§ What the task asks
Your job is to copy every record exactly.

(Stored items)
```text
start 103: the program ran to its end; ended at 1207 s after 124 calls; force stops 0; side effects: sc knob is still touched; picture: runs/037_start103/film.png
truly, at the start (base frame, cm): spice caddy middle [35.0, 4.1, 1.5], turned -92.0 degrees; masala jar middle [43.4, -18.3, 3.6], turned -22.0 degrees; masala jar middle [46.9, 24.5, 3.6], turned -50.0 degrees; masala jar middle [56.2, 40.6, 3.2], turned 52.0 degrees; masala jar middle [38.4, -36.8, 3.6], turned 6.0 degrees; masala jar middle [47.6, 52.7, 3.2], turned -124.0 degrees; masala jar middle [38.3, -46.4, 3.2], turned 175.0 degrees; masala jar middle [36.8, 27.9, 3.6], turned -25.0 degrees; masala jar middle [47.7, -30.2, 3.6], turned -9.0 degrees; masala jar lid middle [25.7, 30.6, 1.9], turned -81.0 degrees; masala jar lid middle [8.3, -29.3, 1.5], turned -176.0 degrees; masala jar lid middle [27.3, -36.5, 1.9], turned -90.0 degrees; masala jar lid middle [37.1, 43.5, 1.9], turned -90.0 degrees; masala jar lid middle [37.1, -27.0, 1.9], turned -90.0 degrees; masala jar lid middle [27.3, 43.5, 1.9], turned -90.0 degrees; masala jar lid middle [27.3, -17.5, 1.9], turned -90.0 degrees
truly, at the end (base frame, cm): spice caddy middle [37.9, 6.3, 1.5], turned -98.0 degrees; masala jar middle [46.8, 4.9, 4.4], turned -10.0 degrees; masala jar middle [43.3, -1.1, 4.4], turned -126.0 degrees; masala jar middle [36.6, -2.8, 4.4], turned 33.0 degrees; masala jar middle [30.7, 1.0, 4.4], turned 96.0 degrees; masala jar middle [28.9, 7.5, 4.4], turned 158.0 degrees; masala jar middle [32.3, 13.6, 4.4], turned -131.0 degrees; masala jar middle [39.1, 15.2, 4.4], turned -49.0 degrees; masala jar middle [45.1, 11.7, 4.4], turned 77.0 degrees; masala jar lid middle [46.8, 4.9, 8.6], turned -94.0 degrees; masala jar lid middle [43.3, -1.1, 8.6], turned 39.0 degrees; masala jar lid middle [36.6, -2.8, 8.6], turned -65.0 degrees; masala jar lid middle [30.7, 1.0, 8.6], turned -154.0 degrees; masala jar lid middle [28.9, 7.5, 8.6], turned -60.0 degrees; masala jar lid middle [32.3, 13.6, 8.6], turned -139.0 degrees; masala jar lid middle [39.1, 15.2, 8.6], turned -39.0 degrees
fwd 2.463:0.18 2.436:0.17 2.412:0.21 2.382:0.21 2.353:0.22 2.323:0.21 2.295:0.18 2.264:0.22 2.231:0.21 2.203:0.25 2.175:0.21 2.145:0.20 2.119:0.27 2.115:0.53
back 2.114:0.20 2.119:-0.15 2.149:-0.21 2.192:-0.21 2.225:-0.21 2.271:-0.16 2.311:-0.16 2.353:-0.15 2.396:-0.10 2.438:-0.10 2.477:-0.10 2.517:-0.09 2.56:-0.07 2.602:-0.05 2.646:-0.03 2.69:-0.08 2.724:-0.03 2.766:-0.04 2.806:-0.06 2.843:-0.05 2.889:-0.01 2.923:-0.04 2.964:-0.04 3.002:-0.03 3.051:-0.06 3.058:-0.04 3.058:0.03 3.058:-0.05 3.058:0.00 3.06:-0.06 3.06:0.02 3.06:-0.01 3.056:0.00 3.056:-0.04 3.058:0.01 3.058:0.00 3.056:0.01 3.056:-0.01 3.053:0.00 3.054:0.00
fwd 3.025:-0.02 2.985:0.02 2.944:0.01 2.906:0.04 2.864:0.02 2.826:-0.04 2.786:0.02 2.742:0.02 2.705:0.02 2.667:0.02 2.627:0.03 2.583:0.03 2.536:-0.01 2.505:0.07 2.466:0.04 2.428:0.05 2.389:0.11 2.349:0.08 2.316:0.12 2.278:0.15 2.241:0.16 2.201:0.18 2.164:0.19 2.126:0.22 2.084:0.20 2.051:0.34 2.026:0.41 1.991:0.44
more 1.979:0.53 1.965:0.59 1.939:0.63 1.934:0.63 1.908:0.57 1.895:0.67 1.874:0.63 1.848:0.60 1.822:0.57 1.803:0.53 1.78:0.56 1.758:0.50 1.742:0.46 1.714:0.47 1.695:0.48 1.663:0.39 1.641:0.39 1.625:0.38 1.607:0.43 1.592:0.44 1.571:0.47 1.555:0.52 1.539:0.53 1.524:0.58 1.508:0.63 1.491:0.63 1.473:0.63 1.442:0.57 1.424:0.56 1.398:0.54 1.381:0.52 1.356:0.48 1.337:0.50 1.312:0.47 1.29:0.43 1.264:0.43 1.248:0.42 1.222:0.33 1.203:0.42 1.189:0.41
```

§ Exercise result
```text
start 103: the program ran to its end; ended at 1207 s after 124 calls; force stops 0; side effects: sc knob is still touched; picture: runs/037_start103/film.png
truly, at the start (base frame, cm): spice caddy middle [35.0, 4.1, 1.5], turned -92.0 degrees; masala jar middle [43.4, -18.3, 3.6], turned -22.0 degrees; masala jar middle [46.9, 24.5, 3.6], turned -50.0 degrees; masala jar middle [56.2, 40.6, 3.2], turned 52.0 degrees; masala jar middle [38.4, -36.8, 3.6], turned 6.0 degrees; masala jar middle [47.6, 52.7, 3.2], turned -124.0 degrees; masala jar middle [38.3, -46.4, 3.2], turned 175.0 degrees; masala jar middle [36.8, 27.9, 3.6], turned -25.0 degrees; masala jar middle [47.7, -30.2, 3.6], turned -9.0 degrees; masala jar lid middle [25.7, 30.6, 1.9], turned -81.0 degrees; masala jar lid middle [8.3, -29.3, 1.5], turned -176.0 degrees; masala jar lid middle [27.3, -36.5, 1.9], turned -90.0 degrees; masala jar lid middle [37.1, 43.5, 1.9], turned -90.0 degrees; masala jar lid middle [37.1, -27.0, 1.9], turned -90.0 degrees; masala jar lid middle [27.3, 43.5, 1.9], turned -90.0 degrees; masala jar lid middle [27.3, -17.5, 1.9], turned -90.0 degrees
truly, at the end (base frame, cm): spice caddy middle [37.9, 6.3, 1.5], turned -98.0 degrees; masala jar middle [46.8, 4.9, 4.4], turned -10.0 degrees; masala jar middle [43.3, -1.1, 4.4], turned -126.0 degrees; masala jar middle [36.6, -2.8, 4.4], turned 33.0 degrees; masala jar middle [30.7, 1.0, 4.4], turned 96.0 degrees; masala jar middle [28.9, 7.5, 4.4], turned 158.0 degrees; masala jar middle [32.3, 13.6, 4.4], turned -131.0 degrees; masala jar middle [39.1, 15.2, 4.4], turned -49.0 degrees; masala jar middle [45.1, 11.7, 4.4], turned 77.0 degrees; masala jar lid middle [46.8, 4.9, 8.6], turned -94.0 degrees; masala jar lid middle [43.3, -1.1, 8.6], turned 39.0 degrees; masala jar lid middle [36.6, -2.8, 8.6], turned -65.0 degrees; masala jar lid middle [30.7, 1.0, 8.6], turned -154.0 degrees; masala jar lid middle [28.9, 7.5, 8.6], turned -60.0 degrees; masala jar lid middle [32.3, 13.6, 8.6], turned -139.0 degrees; masala jar lid middle [39.1, 15.2, 8.6], turned -39.0 degrees
fwd 2.463:0.18 2.436:0.17 2.412:0.21 2.382:0.21 2.353:0.22 2.323:0.21 2.295:0.18 2.264:0.22 2.231:0.21 2.203:0.25 2.175:0.21 2.145:0.20 2.119:0.27 2.115:0.53
back 2.114:0.20 2.119:-0.15 2.149:-0.21 2.192:-0.21 2.225:-0.21 2.271:-0.16 2.311:-0.16 2.353:-0.15 2.396:-0.10 2.438:-0.10 2.477:-0.10 2.517:-0.09 2.56:-0.07 2.602:-0.05 2.646:-0.03 2.69:-0.08 2.724:-0.03 2.766:-0.04 2.806:-0.06 2.843:-0.05 2.889:-0.01 2.923:-0.04 2.964:-0.04 3.002:-0.03 3.051:-0.06 3.058:-0.04 3.058:0.03 3.058:-0.05 3.058:0.00 3.06:-0.06 3.06:0.02 3.06:-0.01 3.056:0.00 3.056:-0.04 3.058:0.01 3.058:0.00 3.056:0.01 3.056:-0.01 3.053:0.00 3.054:0.00
fwd 3.025:-0.02 2.985:0.02 2.944:0.01 2.906:0.04 2.864:0.02 2.826:-0.04 2.786:0.02 2.742:0.02 2.705:0.02 2.667:0.02 2.627:0.03 2.583:0.03 2.536:-0.01 2.505:0.07 2.466:0.04 2.428:0.05 2.389:0.11 2.349:0.08 2.316:0.12 2.278:0.15 2.241:0.16 2.201:0.18 2.164:0.19 2.126:0.22 2.084:0.20 2.051:0.34 2.026:0.41 1.991:0.44
more 1.979:0.53 1.965:0.59 1.939:0.63 1.934:0.63 1.908:0.57 1.895:0.67 1.874:0.63 1.848:0.60 1.822:0.57 1.803:0.53 1.78:0.56 1.758:0.50 1.742:0.46 1.714:0.47 1.695:0.48 1.663:0.39 1.641:0.39 1.625:0.38 1.607:0.43 1.592:0.44 1.571:0.47 1.555:0.52 1.539:0.53 1.524:0.58 1.508:0.63 1.491:0.63 1.473:0.63 1.442:0.57 1.424:0.56 1.398:0.54 1.381:0.52 1.356:0.48 1.337:0.50 1.312:0.47 1.29:0.43 1.264:0.43 1.248:0.42 1.222:0.33 1.203:0.42 1.189:0.41
```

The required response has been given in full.